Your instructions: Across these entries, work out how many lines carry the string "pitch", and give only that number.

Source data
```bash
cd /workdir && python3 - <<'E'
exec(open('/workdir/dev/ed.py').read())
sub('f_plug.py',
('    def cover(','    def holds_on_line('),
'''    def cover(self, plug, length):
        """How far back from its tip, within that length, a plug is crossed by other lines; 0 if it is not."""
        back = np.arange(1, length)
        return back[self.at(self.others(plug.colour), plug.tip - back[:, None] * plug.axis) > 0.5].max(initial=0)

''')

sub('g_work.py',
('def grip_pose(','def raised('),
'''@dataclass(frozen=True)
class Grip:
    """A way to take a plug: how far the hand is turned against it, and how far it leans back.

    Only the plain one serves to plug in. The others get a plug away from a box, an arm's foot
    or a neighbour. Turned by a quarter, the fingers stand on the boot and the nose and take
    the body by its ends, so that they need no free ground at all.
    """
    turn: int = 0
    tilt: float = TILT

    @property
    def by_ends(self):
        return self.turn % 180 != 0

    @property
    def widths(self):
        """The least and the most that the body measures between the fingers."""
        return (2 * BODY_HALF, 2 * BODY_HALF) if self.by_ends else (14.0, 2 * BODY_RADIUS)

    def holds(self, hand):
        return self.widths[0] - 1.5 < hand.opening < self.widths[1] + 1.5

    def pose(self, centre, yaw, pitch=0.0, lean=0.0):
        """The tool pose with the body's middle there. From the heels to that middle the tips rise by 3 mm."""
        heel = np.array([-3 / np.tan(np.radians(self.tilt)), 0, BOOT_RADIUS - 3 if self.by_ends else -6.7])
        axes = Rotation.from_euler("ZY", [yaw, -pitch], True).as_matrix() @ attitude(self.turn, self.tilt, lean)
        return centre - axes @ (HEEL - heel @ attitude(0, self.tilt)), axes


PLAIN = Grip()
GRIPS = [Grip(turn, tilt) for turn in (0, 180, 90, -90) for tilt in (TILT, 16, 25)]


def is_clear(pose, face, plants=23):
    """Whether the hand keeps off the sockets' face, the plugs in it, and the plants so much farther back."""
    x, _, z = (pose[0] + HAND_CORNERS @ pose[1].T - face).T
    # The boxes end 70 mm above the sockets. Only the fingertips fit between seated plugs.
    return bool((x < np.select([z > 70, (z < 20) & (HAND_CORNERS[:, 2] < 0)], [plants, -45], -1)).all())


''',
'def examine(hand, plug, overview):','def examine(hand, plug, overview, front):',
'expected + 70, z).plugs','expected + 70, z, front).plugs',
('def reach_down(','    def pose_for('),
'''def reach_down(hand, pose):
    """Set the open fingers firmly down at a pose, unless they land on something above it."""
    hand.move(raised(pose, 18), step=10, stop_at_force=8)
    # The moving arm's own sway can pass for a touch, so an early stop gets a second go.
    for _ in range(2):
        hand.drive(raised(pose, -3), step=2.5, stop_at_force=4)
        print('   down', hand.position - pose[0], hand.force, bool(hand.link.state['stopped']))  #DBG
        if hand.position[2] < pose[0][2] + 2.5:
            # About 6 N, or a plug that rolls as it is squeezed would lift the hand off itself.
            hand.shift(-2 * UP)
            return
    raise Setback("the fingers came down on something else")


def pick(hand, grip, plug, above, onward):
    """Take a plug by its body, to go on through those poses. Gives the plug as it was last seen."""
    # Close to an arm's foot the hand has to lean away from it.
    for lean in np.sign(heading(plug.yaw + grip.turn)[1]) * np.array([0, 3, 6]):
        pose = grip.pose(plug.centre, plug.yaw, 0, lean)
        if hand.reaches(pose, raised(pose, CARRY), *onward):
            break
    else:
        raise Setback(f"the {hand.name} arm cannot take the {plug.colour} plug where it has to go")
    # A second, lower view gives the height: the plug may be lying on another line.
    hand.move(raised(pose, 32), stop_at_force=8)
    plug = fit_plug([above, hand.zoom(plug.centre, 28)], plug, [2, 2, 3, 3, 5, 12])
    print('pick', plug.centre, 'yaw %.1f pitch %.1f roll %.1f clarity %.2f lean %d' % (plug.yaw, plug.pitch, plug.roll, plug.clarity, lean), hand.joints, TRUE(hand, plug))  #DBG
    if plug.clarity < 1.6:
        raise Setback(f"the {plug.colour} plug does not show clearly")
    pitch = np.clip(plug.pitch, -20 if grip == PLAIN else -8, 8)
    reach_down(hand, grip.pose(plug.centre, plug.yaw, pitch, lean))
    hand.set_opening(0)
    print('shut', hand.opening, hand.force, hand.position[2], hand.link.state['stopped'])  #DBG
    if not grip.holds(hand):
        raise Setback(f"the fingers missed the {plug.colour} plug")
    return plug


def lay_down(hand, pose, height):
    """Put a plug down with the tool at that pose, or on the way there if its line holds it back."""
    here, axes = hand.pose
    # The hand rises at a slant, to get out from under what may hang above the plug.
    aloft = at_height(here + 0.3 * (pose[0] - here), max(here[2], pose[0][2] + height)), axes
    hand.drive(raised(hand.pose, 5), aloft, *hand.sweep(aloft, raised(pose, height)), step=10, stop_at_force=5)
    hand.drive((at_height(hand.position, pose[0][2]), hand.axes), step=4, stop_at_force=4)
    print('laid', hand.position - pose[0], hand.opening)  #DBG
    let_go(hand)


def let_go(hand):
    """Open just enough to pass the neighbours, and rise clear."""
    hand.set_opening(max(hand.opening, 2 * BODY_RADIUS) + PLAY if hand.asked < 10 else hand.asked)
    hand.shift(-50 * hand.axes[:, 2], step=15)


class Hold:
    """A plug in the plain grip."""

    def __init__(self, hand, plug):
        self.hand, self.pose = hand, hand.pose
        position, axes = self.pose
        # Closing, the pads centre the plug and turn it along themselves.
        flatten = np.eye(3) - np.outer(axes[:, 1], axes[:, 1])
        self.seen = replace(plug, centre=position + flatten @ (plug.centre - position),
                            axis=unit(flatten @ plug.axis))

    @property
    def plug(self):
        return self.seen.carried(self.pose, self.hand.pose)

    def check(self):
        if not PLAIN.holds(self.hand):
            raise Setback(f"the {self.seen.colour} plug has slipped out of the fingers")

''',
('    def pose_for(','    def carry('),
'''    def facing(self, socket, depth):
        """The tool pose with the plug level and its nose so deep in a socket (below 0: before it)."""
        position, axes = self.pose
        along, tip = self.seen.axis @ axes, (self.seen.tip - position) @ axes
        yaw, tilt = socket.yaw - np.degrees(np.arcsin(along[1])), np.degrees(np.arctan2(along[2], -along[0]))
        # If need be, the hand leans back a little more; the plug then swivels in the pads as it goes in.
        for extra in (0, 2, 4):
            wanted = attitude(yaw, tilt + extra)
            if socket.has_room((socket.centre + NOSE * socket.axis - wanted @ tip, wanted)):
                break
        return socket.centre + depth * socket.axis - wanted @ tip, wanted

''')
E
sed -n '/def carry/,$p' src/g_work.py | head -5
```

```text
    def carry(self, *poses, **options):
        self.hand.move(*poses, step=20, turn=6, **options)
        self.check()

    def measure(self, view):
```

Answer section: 5